In August, the Department of Health and Human Services announced 10 drugs selected for the first round of Medicare price negotiations—a landmark effort established by the 2022 Inflation Reduction Act to try to drag down the country’s uniquely astronomical prescription drug prices.

Pharmaceutical companies publicly balked—and also sued—then eventually came to the table. But it was far from their first protest of the Democrat-led effort to reform drug pricing in the US, which pays far more for prescription drugs than other high-income countries.

In 2022, the pharmaceutical industry’s top lobbying group, PhRMA, gave a record $7.5 million to the GOP-linked dark money group, American Action Network (AAN), which spent millions on advertising that year opposing drug pricing reforms, some of which made it into the Inflation Reduction Act.

The revelation was announced by Issue One, a campaign finance reform advocacy group that reviewed federal tax filings. Issue One also highlighted that the $7.5 million donation was the largest donation to date that PhRMA has given AAN.

From 2010 to 2022, PhRMA has given the dark money group more than $34.5 million. In 2016, PhRMA gave $6.1 million to AAN as it stealthily backed an aggressive Republican effort to try to repeal the Affordable Care Act, which was ultimately unsuccessful.
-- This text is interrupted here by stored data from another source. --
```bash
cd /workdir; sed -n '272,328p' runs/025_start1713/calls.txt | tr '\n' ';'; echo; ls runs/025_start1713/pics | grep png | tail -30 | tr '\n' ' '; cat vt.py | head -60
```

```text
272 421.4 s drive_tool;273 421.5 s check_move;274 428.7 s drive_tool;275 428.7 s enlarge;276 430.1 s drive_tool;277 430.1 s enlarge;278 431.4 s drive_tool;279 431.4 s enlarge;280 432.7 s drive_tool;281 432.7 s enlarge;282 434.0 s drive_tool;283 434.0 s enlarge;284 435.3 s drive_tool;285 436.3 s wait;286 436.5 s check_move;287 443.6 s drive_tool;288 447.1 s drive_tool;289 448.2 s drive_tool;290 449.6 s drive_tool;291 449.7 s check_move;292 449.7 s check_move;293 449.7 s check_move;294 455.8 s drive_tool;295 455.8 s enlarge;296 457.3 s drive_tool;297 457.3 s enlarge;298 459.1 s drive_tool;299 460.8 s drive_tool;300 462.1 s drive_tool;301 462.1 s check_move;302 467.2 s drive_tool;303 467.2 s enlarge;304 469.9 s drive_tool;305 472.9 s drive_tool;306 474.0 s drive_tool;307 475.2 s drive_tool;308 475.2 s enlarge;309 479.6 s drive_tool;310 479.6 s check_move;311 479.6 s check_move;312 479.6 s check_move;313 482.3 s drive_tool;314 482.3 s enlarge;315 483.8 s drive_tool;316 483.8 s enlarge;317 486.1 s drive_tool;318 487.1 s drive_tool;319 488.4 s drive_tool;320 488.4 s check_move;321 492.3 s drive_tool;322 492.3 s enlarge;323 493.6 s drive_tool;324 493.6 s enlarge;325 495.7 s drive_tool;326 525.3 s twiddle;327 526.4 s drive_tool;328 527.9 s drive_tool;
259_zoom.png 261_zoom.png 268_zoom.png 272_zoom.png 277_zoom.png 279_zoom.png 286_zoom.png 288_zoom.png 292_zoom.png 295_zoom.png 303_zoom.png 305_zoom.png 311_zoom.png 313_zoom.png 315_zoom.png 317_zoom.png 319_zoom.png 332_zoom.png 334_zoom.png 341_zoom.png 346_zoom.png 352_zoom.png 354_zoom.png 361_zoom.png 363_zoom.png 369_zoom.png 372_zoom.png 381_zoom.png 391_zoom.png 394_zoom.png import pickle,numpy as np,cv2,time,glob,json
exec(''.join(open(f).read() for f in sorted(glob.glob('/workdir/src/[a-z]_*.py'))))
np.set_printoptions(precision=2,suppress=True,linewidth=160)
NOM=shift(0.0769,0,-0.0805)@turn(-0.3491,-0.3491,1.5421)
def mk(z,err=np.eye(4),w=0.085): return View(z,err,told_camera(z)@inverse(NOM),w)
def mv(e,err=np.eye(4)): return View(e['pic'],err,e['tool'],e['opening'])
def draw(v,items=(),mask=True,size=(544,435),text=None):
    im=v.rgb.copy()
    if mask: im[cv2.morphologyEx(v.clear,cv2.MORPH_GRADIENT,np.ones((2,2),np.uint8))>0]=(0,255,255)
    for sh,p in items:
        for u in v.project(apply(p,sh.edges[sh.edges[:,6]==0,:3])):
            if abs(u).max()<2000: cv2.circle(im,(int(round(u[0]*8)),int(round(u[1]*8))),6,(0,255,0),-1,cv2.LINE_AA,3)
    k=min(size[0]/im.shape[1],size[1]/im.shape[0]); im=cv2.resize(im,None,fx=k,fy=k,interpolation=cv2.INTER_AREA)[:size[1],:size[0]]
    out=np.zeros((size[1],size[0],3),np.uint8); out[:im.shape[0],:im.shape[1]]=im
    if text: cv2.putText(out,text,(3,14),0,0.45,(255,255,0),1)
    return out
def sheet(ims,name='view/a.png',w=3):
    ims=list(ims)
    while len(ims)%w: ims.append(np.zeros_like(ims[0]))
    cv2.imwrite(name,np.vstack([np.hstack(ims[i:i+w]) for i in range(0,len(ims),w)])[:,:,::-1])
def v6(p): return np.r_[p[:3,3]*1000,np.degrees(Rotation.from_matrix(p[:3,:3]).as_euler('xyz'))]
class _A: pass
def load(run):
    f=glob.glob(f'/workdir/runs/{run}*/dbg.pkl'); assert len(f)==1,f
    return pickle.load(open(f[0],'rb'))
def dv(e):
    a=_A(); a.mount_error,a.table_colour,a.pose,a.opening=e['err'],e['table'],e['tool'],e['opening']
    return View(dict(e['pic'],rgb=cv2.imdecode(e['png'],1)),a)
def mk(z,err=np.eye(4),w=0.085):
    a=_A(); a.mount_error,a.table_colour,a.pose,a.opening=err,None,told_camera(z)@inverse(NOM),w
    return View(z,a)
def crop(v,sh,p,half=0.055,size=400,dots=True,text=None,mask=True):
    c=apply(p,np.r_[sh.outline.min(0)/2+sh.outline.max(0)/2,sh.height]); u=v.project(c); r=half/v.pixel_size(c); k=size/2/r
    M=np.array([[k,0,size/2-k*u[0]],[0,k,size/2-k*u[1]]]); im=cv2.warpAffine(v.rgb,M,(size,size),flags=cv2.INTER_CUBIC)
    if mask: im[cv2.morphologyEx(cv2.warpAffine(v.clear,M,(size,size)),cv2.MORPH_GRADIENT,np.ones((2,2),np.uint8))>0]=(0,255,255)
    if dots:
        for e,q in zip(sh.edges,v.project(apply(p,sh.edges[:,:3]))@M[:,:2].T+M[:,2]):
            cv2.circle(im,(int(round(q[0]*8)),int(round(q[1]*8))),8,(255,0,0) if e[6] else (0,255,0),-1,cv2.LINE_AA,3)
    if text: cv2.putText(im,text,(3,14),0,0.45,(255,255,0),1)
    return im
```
“Public policymaking should be done on behalf of the public’s interest, and the forces involved in policymaking should be operating in daylight, not darkness,” Issue One CEO Nick Penniman said in the announcement. “Unfortunately, our findings suggest that neither is true when it comes to the pharmaceutical industry. That’s a shame for public health, for government spending, and for Americans who can’t afford the drugs they need.”

Dark money groups like AAN are politically active groups that are not required to reveal their donors publicly. But, certain donors—including PhRMA—are required to report their contributions as expenditures on tax filings. Issue One obtained an annual tax filing PhRMA submitted to the IRS last week.

Politico also reported that PhRMA gave $1.6 million in 2022 to the centrist dark money group Center Forward, which funneled money to Democratic lawmakers who hampered the party’s drug pricing reform efforts.